Pour traiter le nombre croissant de demandes d'asile, les autorités costaricaines, avec le soutien du HCR, l'Agence des Nations Unies pour les réfugiés, se sont efforcées de rationaliser le processus d’octroi du statut de réfugié en se basant sur des profils de personnes dont on sait qu'elles sont persécutées au Nicaragua.

Il s'agit notamment d'étudiants - comme Arturo -, de journalistes et d'ouvriers agricoles qui ont été pris pour cible en raison de leurs manifestations contre un projet visant à construire un canal interocéanique sur leurs terres. Cela a permis de traiter plus rapidement les demandes d'asile et d'obtenir un taux de reconnaissance plus élevé pour les Nicaraguayens.

« Mon rêve est de devenir ingénieur. »

Pour Edwin*, un étudiant en graphisme âgé de 30 ans et originaire de Managua qui a également fui après avoir participé aux manifestations, être reconnu en tant que réfugié au Costa Rica changerait le cours de sa vie.

« J'aimerais tant avoir déjà obtenu le statut de réfugié », a-t-il déclaré, ajoutant que son entretien avec les autorités locales en charge des réfugiés est prévu pour le mois de mai. « Cela signifie que j’obtiendrai un permis de travail ou tout simplement que je pourrai m'inscrire pour avoir une connexion Internet puis communiquer avec ma famille. »

Il espère également accéder au régime de santé du Costa Rica, qui a récemment annoncé l’intégration de 6000 réfugiés et demandeurs d'asile dans le système de sécurité sociale. « J'ai des problèmes aux reins et, ici, les médicaments sont très chers », a déclaré Edwin.

Edwin n'a pas renoncé à terminer ses études - si jamais il arrive à obtenir ses relevés de notes du Nicaragua.
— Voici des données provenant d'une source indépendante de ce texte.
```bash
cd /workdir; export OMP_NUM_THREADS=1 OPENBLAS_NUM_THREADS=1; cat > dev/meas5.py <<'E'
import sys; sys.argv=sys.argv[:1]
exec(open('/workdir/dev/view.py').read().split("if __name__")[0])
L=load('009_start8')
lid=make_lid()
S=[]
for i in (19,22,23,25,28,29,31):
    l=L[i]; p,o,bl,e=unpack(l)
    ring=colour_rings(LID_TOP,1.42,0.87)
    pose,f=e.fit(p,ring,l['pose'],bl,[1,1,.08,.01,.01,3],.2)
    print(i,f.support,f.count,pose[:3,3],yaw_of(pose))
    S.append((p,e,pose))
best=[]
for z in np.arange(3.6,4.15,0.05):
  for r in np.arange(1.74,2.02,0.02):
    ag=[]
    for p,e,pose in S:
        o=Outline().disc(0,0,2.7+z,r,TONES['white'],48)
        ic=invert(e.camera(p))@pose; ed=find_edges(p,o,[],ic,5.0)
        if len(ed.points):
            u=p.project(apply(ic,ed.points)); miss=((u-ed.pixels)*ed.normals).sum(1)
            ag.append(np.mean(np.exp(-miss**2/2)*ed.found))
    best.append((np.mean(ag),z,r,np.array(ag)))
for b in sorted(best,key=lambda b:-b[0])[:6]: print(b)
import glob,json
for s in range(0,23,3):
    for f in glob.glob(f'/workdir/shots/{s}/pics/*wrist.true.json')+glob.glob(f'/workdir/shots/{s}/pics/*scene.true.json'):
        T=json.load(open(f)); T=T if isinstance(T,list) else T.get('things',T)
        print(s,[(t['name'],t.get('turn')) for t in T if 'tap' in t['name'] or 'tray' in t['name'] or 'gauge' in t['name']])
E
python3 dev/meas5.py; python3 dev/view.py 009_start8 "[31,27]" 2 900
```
Pour l'instant, il se consacre à l’élevage de porcs, une activité à laquelle cet étudiant originaire d’un milieu urbain n'aurait jamais pensé auparavant.

Il vit désormais en zone rurale au nord du Costa Rica. Il a dû apprendre l’élevage de porcs, dont beaucoup sont des truies en gestation qui vivent dans des enclos. « J'ai mis au monde 22 petits cochons », dit-il. « Je n'arrive toujours pas à croire que j’ai pu faire ça. »

Arturo, l'étudiant en ingénierie, n'a pas non plus pu obtenir ses relevés de notes pour s'inscrire dans une université au Costa Rica. Mais sa détermination à terminer ses études demeure intacte.

« Mon rêve est de devenir ingénieur », a-t-il déclaré.